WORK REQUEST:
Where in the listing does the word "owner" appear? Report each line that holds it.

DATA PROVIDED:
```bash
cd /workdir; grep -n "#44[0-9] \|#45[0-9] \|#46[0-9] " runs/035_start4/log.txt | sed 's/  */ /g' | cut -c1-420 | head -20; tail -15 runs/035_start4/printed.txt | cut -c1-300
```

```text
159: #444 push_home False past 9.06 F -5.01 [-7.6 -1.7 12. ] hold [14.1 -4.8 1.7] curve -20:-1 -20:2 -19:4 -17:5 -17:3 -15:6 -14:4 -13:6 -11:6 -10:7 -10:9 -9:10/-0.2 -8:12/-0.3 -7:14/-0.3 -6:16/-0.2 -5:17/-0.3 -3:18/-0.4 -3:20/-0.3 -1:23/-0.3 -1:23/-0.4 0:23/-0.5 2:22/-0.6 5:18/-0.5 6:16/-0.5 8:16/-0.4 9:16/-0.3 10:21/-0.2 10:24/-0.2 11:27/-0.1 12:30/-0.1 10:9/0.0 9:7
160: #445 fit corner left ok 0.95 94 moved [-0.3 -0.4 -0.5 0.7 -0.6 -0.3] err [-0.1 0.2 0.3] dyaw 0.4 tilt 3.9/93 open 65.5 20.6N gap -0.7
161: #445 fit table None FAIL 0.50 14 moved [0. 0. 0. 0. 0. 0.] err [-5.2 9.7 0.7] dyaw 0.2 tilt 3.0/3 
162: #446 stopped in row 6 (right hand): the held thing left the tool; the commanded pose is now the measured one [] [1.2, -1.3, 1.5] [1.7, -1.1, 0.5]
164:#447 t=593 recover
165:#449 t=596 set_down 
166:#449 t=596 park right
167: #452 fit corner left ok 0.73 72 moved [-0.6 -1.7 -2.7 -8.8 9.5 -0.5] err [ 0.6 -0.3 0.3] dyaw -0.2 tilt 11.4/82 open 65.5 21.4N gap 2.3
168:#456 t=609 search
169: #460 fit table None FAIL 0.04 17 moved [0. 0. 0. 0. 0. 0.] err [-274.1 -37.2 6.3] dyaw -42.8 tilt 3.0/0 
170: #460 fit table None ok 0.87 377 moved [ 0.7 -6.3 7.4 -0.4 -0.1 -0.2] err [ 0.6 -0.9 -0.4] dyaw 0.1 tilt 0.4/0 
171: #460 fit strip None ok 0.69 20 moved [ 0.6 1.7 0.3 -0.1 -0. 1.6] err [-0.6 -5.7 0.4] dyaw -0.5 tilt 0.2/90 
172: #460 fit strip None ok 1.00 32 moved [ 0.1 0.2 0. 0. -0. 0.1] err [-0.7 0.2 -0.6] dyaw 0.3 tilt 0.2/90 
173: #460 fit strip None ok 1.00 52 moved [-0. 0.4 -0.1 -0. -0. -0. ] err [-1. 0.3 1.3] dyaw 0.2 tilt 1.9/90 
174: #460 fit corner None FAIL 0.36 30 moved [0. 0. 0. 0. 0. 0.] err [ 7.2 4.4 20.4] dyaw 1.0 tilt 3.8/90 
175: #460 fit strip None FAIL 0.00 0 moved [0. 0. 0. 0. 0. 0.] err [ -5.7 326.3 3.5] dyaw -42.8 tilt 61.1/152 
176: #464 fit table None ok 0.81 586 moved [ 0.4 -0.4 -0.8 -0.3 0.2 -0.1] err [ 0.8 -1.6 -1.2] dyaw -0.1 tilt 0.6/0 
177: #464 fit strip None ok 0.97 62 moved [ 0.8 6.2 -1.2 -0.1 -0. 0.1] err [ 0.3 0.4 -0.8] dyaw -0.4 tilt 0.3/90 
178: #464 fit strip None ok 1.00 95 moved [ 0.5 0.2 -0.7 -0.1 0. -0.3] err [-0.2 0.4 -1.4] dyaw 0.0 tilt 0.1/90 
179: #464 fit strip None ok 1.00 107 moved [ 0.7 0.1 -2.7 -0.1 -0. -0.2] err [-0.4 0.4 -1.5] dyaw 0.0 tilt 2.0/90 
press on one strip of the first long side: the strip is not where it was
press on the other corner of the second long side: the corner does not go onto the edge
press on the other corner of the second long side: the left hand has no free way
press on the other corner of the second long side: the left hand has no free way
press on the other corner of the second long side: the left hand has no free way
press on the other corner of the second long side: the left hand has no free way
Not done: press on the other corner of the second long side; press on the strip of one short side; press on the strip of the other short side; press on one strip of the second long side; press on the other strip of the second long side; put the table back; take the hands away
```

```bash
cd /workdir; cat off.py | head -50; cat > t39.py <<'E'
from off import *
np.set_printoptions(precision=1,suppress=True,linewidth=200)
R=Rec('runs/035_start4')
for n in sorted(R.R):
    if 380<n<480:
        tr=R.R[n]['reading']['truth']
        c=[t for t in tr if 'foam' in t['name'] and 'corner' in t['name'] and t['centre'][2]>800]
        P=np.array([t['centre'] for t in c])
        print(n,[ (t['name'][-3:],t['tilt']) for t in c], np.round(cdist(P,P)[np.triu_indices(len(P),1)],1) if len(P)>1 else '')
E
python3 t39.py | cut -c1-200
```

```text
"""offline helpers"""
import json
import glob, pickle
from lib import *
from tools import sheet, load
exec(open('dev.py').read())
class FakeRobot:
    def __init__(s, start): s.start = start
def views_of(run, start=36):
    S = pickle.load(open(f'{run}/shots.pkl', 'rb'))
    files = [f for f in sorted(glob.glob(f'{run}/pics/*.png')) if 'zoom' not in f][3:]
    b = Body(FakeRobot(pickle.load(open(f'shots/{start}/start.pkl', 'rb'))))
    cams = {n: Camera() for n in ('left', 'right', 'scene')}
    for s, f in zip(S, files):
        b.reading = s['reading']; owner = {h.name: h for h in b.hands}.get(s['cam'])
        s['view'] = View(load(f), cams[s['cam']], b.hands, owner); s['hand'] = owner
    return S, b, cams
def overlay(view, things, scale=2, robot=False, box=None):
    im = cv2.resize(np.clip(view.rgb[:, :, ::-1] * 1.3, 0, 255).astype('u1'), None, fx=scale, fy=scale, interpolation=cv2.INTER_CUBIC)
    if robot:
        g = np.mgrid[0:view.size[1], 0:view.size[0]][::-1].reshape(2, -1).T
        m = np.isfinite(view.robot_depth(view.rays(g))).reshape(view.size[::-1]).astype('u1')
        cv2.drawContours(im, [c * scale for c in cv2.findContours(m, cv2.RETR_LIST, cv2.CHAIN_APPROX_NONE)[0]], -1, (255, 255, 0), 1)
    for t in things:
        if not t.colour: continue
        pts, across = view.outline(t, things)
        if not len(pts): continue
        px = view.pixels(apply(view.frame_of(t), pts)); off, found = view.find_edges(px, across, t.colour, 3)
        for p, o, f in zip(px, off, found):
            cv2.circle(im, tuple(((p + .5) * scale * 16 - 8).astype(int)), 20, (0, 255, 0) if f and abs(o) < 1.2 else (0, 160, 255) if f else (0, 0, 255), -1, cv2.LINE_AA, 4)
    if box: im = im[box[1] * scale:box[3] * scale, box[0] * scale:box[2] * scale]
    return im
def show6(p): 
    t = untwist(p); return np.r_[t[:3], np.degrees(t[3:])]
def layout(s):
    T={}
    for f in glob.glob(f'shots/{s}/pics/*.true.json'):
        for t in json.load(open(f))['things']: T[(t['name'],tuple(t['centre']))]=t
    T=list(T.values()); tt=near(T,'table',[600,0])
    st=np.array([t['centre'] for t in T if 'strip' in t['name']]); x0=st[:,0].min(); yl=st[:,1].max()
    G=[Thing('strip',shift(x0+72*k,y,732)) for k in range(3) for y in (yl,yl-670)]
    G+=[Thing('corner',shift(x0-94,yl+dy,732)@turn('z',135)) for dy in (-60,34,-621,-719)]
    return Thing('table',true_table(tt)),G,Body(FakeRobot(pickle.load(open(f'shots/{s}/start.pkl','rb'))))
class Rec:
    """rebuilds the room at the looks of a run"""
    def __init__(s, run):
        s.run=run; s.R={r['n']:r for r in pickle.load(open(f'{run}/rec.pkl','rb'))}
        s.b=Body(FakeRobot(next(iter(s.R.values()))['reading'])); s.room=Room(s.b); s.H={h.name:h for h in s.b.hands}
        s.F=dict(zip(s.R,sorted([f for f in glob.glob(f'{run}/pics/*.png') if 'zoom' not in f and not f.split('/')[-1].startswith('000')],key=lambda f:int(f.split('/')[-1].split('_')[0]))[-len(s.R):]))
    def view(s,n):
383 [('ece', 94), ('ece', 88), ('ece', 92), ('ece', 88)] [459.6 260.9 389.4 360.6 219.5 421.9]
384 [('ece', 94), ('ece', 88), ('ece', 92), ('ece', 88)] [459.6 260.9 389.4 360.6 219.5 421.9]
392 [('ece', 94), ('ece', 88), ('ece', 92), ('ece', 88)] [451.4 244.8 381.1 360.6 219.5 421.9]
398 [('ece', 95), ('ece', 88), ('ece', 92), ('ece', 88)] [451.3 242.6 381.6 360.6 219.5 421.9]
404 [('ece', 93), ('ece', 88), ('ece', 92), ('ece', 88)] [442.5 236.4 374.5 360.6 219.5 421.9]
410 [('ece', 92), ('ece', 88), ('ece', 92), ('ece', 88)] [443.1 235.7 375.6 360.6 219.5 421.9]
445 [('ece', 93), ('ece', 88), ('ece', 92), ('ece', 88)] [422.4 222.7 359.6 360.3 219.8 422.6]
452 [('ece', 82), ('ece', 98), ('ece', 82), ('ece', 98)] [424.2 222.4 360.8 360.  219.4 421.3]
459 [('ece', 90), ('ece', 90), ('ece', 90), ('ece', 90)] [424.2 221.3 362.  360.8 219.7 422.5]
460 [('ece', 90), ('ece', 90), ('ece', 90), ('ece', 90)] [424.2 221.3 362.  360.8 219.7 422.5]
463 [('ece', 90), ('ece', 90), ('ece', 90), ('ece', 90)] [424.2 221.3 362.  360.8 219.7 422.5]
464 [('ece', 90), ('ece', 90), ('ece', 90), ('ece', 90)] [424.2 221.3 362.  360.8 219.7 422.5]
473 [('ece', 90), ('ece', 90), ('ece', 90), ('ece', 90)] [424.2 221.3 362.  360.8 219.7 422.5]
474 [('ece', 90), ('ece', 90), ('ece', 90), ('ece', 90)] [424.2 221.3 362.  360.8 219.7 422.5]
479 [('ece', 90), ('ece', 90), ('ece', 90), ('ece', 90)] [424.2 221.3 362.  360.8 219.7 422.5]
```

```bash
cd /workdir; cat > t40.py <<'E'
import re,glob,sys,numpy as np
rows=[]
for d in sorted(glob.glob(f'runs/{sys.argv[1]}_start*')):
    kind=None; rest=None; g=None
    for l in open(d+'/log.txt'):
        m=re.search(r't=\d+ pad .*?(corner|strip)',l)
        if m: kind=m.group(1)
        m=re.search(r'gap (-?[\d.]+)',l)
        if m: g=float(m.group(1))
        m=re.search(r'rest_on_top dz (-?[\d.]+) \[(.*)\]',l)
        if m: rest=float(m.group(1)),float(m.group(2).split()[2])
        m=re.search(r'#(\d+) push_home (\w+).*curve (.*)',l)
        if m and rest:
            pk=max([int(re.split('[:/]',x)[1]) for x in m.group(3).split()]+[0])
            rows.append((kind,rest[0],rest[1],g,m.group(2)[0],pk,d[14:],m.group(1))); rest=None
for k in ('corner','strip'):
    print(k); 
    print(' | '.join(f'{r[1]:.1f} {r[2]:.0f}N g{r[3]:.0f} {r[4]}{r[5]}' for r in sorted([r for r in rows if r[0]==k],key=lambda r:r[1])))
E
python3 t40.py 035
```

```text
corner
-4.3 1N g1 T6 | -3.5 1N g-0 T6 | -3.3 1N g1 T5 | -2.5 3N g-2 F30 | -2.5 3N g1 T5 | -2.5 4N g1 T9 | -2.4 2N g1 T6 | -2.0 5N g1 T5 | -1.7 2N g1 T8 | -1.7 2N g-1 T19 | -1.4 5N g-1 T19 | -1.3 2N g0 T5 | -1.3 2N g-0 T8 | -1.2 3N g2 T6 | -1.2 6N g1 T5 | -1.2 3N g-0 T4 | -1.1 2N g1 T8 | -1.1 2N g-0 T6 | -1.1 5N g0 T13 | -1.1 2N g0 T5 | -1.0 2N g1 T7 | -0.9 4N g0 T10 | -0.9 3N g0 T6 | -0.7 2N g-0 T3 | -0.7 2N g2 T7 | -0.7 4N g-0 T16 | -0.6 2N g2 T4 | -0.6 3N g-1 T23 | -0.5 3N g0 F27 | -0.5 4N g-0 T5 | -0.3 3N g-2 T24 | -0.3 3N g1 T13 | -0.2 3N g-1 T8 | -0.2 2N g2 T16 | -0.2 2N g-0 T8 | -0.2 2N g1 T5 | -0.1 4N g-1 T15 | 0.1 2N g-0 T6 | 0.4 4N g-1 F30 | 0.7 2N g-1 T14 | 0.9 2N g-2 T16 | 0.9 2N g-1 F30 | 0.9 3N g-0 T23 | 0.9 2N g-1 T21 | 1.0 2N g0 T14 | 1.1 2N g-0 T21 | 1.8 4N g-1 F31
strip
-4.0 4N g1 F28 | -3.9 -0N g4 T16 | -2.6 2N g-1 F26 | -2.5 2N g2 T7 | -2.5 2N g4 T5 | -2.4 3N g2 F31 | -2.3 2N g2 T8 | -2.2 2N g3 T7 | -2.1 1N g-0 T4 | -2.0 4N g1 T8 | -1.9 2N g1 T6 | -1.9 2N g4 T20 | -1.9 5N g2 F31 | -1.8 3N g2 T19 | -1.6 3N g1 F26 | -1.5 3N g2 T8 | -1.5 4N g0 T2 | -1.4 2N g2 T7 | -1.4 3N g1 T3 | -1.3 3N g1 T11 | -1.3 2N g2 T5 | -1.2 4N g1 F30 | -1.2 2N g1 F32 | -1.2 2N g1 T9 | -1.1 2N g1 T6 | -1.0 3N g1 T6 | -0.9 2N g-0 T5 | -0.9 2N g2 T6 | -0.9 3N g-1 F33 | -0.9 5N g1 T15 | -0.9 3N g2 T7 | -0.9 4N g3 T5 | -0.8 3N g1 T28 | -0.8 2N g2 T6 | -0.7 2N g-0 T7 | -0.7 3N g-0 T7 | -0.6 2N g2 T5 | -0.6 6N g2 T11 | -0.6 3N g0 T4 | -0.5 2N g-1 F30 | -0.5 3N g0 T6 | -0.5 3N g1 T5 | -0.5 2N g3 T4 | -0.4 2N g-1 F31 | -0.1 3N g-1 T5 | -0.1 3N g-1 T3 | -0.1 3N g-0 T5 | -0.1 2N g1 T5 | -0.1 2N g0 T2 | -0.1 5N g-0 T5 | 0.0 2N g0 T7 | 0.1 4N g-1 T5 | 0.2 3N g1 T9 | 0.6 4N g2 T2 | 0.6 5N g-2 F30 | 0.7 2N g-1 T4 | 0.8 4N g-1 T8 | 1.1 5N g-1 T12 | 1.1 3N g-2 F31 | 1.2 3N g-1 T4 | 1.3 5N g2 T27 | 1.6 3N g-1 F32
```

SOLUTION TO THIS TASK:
        b.reading = s['reading']; owner = {h.name: h for h in b.hands}.get(s['cam'])
        s['view'] = View(load(f), cams[s['cam']], b.hands, owner); s['hand'] = owner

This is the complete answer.